The tutorial will be split in four lecture. The first lecture
immediately helps the audience place the work in context by
introducing them to an application of theorem proving in Vampire
for validating mathematical theorems. The next three lectures
introduce the core concepts of automating first-order theorem
proving in first-order logic with equality. We will introduce
the saturation principle and present various algorithms
implementing redundancy elimination (lecture two). We will
discuss the resolution and superposition calculus for effective
reasoning in first-order logic with equality (lecture three).
We will then also present practical considerations on using
superposition in practice (lecture four), highlighting also
further challenges in this area.
Bio: Laura Kovacs is a full professor of computer science at
the TU Wien, leading the automated program reasoning (APRe) group
of the Formal Methods in Systems Engineering division. Her
research focuses on the design and development of new theories,
technologies, and tools for program analysis, with a particular
focus on automated assertion generation, symbolic summation,
computer algebra, and automated theorem proving. She is the
co-developer of the Vampire theorem prover and a Wallenberg
Academy Fellow of Sweden. Her research has also been awarded with
a ERC Starting Grant 2014, an ERC Proof of Concept Grant 2018, an
ERC Consolidator Grant 2020, and an Amazon Research Award 2020.
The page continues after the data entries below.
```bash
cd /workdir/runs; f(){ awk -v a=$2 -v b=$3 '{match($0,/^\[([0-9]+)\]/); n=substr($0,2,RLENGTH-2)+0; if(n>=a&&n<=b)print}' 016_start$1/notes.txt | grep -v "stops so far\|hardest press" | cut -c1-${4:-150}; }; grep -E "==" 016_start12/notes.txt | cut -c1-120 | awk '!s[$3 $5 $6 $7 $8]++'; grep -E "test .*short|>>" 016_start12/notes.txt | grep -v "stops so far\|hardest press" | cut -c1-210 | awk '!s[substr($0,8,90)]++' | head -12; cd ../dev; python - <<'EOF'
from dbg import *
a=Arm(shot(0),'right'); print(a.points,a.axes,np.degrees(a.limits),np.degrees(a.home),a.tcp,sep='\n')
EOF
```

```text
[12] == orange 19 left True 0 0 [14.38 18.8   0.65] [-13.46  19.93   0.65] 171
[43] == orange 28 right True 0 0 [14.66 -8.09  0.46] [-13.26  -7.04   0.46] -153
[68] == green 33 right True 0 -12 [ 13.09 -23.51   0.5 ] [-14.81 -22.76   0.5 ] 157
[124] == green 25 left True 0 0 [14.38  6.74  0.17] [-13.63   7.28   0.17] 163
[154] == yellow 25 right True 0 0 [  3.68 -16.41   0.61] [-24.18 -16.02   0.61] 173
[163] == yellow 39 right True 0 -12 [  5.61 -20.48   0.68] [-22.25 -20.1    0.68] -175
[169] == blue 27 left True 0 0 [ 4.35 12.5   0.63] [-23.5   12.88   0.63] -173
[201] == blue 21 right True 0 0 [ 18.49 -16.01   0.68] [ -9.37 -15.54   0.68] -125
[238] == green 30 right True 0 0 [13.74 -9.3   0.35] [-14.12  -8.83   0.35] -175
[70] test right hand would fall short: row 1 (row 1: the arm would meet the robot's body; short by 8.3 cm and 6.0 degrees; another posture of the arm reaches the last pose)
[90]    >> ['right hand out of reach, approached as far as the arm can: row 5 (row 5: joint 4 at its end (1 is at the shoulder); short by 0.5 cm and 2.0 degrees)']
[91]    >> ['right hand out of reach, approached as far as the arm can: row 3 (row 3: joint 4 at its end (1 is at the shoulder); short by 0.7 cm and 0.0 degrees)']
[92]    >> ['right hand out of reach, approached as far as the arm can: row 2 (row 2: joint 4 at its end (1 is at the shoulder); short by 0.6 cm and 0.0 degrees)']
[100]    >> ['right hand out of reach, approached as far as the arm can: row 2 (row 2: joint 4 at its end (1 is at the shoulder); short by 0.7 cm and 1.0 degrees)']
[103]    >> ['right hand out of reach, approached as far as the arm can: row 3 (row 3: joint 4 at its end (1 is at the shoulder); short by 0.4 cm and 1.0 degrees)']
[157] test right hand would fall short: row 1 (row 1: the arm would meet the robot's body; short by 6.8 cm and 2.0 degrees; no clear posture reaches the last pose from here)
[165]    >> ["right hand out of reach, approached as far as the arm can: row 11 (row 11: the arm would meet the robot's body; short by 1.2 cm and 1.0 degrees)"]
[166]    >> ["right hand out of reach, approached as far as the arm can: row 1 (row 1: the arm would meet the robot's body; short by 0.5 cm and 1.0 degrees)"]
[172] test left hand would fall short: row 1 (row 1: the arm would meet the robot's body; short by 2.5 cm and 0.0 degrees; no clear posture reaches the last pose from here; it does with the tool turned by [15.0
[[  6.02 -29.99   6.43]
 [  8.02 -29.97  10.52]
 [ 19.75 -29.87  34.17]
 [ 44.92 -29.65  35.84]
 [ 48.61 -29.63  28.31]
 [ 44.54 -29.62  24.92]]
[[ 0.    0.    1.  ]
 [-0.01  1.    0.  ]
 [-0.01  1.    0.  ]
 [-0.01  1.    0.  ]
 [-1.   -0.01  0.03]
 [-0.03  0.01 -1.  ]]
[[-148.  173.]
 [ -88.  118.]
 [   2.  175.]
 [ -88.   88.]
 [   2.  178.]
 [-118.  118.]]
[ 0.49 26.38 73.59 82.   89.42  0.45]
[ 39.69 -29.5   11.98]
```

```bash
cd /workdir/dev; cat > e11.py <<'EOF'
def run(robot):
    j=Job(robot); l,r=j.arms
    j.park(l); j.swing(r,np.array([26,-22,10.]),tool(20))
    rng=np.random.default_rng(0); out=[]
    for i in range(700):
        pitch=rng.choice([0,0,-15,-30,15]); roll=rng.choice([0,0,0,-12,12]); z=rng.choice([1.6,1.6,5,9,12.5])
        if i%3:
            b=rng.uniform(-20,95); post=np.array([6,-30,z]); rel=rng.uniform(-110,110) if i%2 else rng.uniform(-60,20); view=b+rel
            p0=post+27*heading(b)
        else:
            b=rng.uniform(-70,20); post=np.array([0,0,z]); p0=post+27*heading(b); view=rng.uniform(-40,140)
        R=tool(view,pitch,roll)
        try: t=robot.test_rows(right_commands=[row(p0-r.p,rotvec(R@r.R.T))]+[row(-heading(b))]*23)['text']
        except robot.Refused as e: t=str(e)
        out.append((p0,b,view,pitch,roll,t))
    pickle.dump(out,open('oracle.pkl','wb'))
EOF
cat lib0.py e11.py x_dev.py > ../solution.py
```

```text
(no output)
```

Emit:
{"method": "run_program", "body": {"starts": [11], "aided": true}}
Bio: Andre Voronkov is Professor of Formal Methods at the
University of Manchester and Visiting Professor at Vienna
University of Technology. He is the designer and founder of
EasyChair, the main designer of the theorem prover Vampire, and
the founder of the LPAR conference series. Vampire is the
winner of numerous theorem proving competitions. In 2015,
Andrei received the Herbrand Award for Distinguished
Contributions to Automated Reasoning.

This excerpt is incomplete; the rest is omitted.